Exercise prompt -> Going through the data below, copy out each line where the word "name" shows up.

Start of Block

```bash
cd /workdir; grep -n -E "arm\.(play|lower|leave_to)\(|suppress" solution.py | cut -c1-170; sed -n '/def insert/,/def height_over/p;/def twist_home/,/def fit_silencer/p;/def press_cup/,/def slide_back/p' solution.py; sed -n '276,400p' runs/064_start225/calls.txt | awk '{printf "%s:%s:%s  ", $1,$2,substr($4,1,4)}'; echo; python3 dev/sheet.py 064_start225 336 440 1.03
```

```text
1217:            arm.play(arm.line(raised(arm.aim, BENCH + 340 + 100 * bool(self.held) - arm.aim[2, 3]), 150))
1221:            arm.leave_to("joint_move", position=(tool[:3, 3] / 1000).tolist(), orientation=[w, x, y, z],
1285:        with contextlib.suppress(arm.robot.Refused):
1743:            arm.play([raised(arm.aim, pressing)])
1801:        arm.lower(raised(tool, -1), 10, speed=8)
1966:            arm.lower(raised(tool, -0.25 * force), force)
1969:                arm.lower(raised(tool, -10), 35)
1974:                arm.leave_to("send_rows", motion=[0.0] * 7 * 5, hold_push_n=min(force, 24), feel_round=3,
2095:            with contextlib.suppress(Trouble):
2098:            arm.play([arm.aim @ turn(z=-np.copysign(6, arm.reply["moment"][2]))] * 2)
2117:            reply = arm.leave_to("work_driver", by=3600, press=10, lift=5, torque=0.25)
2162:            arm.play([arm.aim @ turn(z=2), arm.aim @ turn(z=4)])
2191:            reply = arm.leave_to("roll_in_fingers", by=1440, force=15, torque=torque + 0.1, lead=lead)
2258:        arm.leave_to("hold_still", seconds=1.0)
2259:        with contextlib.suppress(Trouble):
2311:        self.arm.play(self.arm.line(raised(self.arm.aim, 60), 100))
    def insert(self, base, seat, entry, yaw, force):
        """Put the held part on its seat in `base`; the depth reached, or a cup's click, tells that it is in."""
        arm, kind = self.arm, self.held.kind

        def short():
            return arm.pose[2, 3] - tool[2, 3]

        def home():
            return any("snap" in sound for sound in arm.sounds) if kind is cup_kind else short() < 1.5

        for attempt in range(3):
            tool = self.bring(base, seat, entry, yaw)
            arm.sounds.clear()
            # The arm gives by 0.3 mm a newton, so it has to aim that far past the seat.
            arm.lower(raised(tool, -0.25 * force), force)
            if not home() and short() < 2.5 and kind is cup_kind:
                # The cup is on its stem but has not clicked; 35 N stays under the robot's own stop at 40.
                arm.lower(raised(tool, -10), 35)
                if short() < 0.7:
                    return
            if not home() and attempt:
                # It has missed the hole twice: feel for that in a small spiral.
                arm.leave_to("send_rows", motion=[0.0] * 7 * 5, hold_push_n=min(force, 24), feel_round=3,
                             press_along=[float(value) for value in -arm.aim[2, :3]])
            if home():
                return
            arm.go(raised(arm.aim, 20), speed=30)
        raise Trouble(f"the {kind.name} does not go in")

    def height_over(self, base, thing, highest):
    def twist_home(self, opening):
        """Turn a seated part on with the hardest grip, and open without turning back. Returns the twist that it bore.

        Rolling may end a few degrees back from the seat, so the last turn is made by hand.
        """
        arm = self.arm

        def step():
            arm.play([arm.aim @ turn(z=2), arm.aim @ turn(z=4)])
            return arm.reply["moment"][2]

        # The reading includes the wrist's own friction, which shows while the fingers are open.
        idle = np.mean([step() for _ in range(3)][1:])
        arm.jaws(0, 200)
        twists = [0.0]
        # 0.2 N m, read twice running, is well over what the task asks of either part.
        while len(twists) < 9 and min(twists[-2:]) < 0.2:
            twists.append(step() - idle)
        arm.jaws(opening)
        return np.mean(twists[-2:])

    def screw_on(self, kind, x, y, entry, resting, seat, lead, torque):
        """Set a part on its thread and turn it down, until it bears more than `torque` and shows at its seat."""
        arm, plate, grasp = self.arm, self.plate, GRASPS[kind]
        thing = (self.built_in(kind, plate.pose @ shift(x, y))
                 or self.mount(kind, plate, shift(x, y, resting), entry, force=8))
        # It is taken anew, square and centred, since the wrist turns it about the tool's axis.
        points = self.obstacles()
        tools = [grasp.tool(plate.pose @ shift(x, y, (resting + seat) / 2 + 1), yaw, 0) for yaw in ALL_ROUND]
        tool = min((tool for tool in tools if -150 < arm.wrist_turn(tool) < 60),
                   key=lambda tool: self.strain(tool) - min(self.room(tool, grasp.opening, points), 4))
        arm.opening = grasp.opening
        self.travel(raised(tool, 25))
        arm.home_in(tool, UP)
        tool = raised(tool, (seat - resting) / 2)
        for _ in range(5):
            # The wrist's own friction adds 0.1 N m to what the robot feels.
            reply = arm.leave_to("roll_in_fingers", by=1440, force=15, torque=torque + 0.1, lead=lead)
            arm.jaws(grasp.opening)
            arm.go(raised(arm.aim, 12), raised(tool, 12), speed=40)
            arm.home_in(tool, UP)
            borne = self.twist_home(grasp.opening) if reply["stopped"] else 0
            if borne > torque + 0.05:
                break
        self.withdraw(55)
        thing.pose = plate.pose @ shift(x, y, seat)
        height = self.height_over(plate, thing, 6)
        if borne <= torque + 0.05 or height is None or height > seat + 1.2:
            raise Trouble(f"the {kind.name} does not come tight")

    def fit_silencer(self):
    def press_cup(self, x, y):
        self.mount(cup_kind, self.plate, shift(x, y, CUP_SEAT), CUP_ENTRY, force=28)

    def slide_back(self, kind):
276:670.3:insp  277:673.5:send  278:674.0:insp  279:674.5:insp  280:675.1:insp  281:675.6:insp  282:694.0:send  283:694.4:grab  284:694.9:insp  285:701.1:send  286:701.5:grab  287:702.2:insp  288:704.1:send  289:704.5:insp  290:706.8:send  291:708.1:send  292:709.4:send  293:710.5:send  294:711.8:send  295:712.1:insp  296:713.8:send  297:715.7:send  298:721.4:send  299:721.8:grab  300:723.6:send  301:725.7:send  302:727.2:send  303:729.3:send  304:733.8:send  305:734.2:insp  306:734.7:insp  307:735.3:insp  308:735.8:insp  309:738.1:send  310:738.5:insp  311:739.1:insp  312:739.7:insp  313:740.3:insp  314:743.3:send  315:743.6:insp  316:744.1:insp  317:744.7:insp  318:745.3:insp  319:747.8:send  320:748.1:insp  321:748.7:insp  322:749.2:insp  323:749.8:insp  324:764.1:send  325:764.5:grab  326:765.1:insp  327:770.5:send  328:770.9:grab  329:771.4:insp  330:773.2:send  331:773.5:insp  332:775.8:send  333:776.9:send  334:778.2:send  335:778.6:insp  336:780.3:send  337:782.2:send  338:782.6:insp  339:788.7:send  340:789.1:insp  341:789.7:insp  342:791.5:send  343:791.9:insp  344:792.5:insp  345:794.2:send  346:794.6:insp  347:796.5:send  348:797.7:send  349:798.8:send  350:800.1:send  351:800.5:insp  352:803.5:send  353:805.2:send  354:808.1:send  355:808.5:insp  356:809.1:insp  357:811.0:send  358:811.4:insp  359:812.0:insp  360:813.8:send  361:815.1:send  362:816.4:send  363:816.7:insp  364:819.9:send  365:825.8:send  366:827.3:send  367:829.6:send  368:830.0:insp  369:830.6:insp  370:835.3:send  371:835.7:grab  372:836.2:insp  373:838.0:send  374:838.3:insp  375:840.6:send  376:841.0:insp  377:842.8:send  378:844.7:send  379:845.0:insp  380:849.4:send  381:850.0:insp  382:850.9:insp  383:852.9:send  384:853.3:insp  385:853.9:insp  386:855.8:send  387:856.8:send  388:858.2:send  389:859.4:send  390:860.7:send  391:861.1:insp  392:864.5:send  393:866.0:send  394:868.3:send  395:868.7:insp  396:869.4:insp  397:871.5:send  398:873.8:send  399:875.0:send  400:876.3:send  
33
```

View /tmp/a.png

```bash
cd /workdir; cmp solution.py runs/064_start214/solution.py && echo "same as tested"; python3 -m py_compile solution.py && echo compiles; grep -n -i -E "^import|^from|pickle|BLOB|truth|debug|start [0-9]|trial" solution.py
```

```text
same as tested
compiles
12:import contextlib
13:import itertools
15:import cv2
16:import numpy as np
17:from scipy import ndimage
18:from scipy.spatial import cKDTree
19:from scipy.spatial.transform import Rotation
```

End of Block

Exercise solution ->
        raise Trouble(f"the {kind.name} does not go in")
            raise Trouble(f"the {kind.name} does not come tight")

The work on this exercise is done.